Key Pakistan leaders behind opposition bid to remove PM Khan

The Pakistan president has dissolved the parliament on the advice of Prime Minister Imran Khan, who called for fresh elections after a no-confidence motion brought by the joint opposition was dismissed by the deputy speaker of the National Assembly.

The deputy speaker declared the motion unconstitutional, saying it is part of a plot by what he called “foreign powers” to interfere in Pakistan’s democracy.

The opposition believes it had the numbers to remove Khan after allies from the ruling coalition switched sides.

Al Jazeera’s Osama Bin Javaid said the latest political developments have thrown Pakistan into a constitutional crisis.

“If we hear from the opposition, they are still at the National Assembly continuing with the session, they have elected their own parliamentary speaker and there is a shadow session under way. 195 members, according to the opposition, are present there,” Bin Javaid, reporting from Islamabad, said.

“So, they have clearly more than 172 members needed to elect the prime minister.”

The drama caps weeks of machinations by the opposition to unravel a tenuous coalition Khan had built around his Pakistan Tehreek-e-Insaf (PTI) party to become prime minister in 2018.

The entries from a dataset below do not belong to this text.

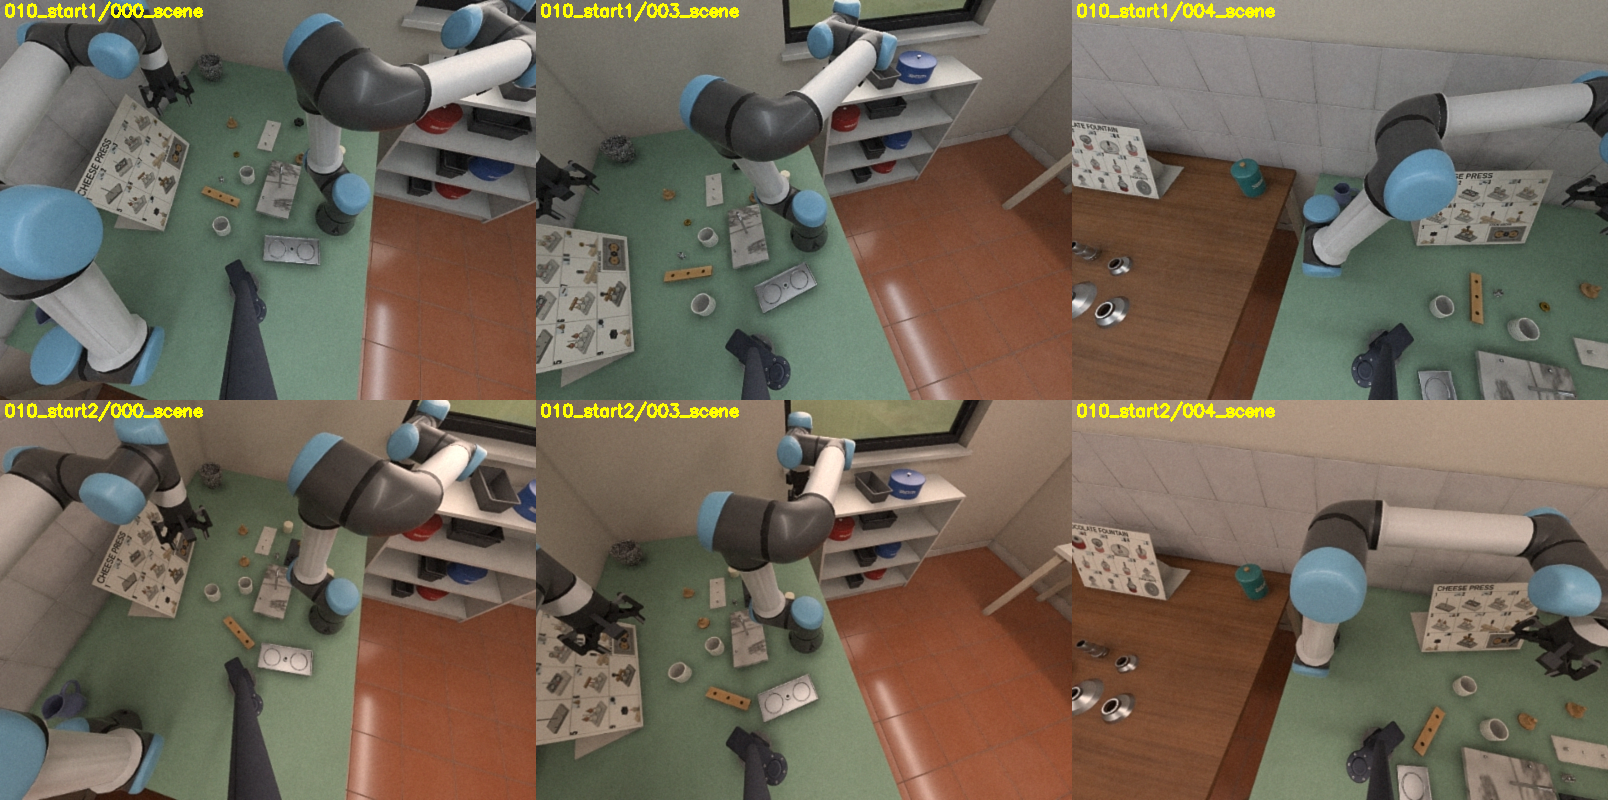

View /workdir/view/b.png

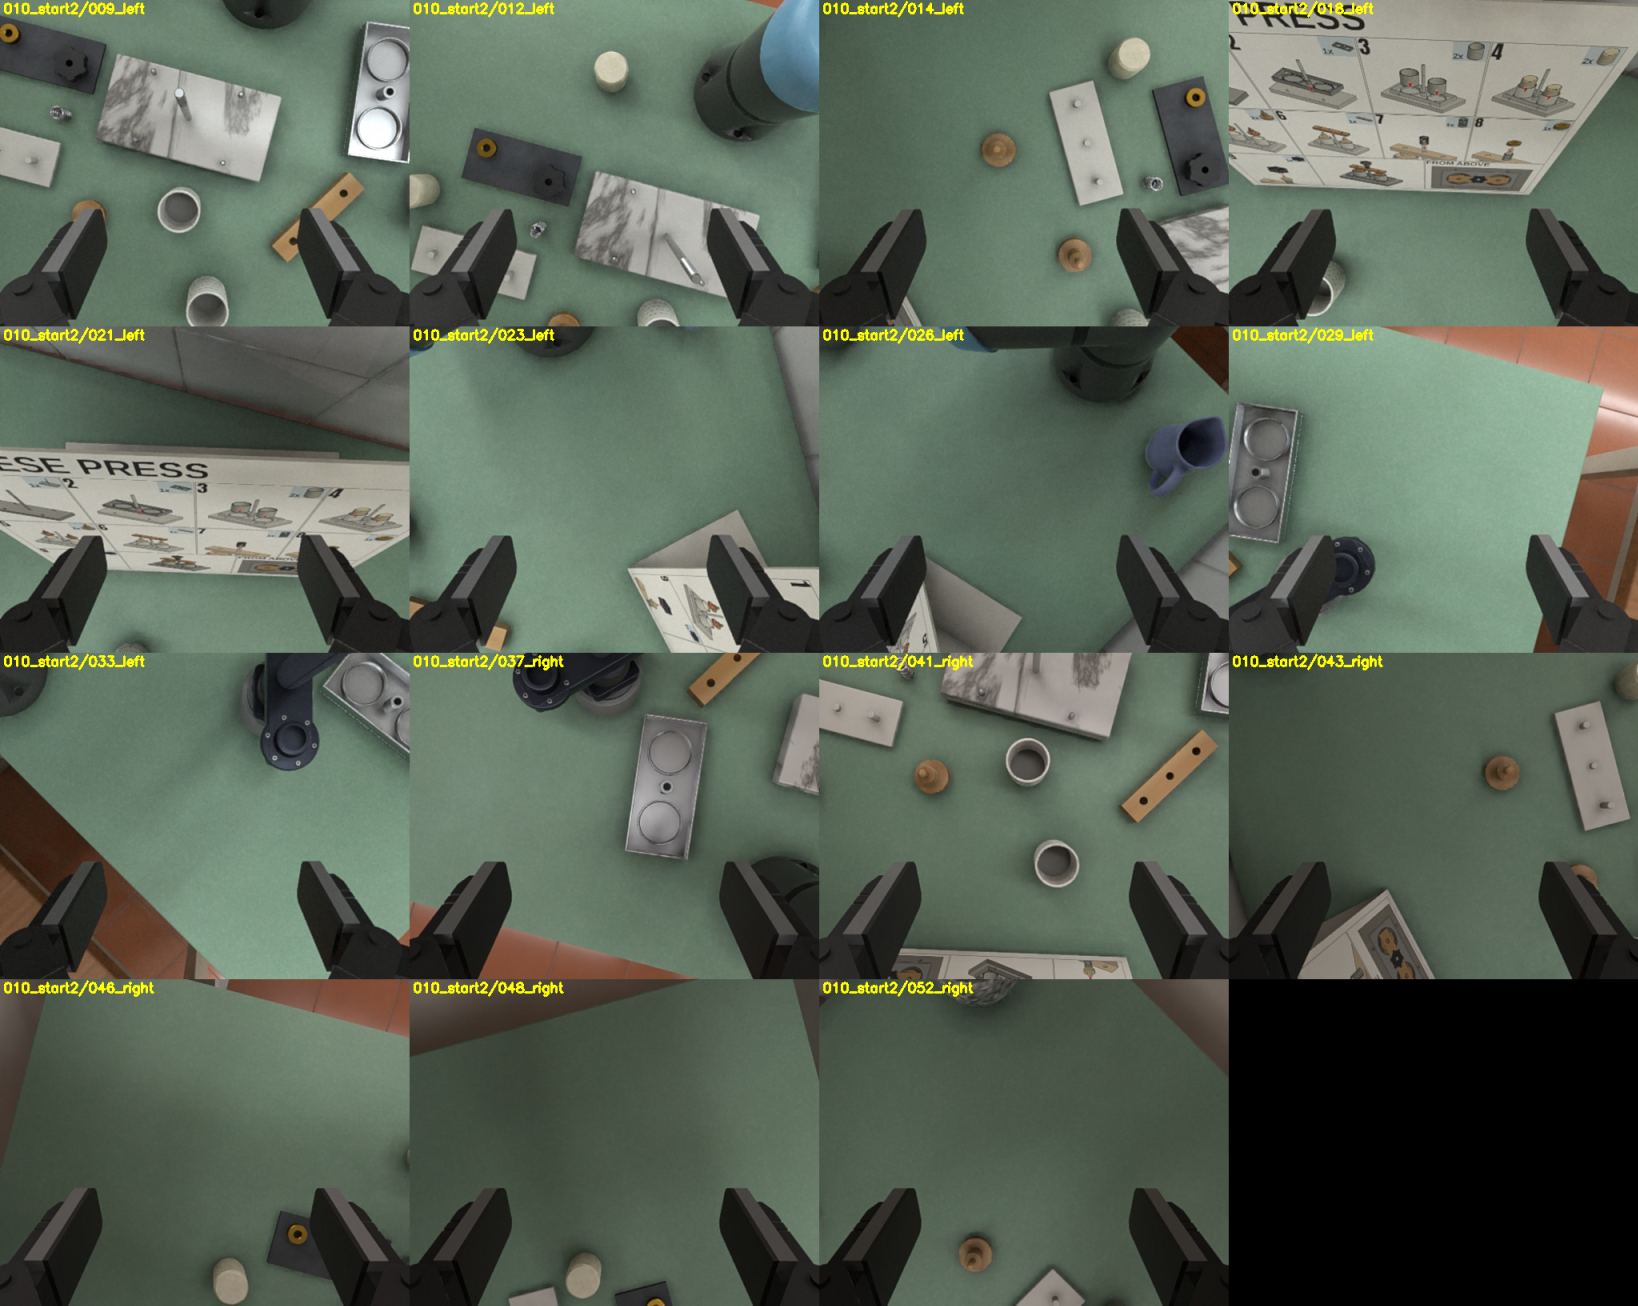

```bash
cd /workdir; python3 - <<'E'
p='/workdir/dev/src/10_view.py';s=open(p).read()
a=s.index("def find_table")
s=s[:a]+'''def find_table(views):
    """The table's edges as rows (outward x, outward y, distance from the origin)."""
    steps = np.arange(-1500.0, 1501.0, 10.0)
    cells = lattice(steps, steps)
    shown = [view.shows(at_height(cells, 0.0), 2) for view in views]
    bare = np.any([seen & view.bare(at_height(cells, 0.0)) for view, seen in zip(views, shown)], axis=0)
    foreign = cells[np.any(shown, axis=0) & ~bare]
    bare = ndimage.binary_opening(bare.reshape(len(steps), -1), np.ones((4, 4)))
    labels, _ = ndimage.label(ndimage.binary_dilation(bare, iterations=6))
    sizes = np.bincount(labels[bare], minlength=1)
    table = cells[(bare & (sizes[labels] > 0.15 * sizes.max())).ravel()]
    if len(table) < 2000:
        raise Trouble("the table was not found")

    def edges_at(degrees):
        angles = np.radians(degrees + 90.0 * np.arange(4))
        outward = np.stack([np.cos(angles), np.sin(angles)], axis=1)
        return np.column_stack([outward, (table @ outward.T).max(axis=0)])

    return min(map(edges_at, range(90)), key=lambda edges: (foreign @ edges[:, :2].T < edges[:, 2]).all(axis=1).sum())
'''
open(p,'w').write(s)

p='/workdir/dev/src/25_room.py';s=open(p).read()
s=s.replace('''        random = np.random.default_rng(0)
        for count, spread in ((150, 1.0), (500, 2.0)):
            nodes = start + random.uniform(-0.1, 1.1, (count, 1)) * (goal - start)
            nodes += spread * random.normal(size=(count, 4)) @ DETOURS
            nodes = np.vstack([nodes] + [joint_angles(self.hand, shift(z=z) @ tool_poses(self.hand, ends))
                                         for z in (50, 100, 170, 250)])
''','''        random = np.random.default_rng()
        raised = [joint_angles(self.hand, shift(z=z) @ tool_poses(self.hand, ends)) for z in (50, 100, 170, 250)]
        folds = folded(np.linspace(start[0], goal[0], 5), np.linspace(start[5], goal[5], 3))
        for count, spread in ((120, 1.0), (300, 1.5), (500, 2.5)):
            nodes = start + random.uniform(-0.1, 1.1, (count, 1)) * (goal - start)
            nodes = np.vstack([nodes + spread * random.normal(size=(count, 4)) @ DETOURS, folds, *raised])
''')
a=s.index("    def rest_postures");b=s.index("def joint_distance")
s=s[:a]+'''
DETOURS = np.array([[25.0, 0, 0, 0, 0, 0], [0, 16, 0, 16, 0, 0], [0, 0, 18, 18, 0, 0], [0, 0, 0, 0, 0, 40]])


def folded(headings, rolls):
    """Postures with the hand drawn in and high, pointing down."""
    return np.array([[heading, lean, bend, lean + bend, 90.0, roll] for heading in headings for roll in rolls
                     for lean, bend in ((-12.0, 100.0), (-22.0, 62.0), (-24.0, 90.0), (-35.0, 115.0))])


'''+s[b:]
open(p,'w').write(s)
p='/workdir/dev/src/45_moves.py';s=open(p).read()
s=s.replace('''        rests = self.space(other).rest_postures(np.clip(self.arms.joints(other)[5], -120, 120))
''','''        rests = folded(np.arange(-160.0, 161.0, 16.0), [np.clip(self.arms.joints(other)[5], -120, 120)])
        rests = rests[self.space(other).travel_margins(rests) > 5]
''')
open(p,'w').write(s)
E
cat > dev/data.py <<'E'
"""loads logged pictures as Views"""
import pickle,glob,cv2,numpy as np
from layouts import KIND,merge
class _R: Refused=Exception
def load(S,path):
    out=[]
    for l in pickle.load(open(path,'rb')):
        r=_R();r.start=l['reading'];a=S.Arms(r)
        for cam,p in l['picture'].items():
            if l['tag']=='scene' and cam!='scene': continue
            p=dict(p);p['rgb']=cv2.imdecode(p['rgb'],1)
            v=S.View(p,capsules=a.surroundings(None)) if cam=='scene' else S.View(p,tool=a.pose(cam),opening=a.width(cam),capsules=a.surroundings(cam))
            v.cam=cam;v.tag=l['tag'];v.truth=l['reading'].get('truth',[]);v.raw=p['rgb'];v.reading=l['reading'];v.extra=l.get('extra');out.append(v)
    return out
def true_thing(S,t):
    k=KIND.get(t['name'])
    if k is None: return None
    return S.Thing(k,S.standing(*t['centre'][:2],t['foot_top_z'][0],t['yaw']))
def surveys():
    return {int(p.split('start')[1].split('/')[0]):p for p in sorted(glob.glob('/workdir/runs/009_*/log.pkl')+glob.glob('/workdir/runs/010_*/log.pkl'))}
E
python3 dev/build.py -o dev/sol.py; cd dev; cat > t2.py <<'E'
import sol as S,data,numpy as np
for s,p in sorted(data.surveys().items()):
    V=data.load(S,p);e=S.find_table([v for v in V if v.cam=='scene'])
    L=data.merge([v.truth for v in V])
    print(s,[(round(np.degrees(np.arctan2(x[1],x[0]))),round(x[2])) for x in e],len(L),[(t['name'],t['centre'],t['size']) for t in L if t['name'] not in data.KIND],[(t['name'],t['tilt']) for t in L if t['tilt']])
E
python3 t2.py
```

Following are brief profiles of the key players in the saga:

Shehbaz Sharif

The brother of three-time Prime Minister Nawaz Sharif – who has been disqualified from ever again running for office and is currently in exile in the United Kingdom – Shehbaz emerged as the main candidate to replace Khan as prime minister, had the no-confidence motion succeeded.

The 70-year-old is a political heavyweight in his own right, however, having served as chief minister of Punjab, the family’s power base, and now president of the Pakistan Muslim League-N (PML-N).

A tough administrator with a reputation for passionate outbursts, he is known for quoting revolutionary poetry in speeches and is considered a workaholic.

He remains popular despite lurid tabloid headlines about multiple marriages and a property portfolio that includes luxury apartments in London and Dubai.

Asif Ali Zardari

Hailing from a wealthy Sindhi family, Zardari was known more for his playboy lifestyle until an arranged marriage saw him wed Benazir Bhutto shortly before she became prime minister for the first time.

He took to politics with gusto, earning himself the nickname “Mr Ten Percent” for the cut he allegedly took from government contracts, and was twice jailed on charges related to corruption, drug smuggling and murder – although never faced trial.

The 67-year-old became co-chairman of the Pakistan Peoples Party (PPP) after the assassination of Benazir in 2007, and became president of the country a year later in a power-sharing deal with the PML-N.

The son of Benazir Bhutto and Asif Zardari, Bilawal is political royalty and he became chairman of the PPP aged just 19 following his mother’s assassination [File: Akhtar Soomro/Reuters]

Bilawal Zadari Bhutto

The son of Benazir Bhutto and Asif Zardari, Bilawal is political royalty and he became chairman of the PPP aged just 19 following his mother’s assassination.

The Oxford-educated 33-year-old is considered a progressive, in his mother’s image, and has frequently spoken out on the rights of women and minorities.

With more than half of Pakistan’s population aged 22 or below, Bhutto’s social media savvy is a hit with the young, although he is frequently mocked for a poor command of Urdu, the national language.

Maulana Fazlur Rehman

After starting political life as a firebrand hardliner, the Muslim religious leader has softened his public image over the years with a flexibility that has seen him forge alliances with secular parties on the left and right of the spectrum.

With the ability to mobilise tens of thousands of school students, his Jamiatul Ulema-e-Islam (F) party never musters enough support for power on its own, but is usually a key player in any government.

His enmity with Khan runs deep, calling him “a Jew” in reference to his former marriage to Briton Jemima Goldsmith.

Khan, in return, calls him “Mullah Diesel” for his alleged participation in corruption involving fuel licences.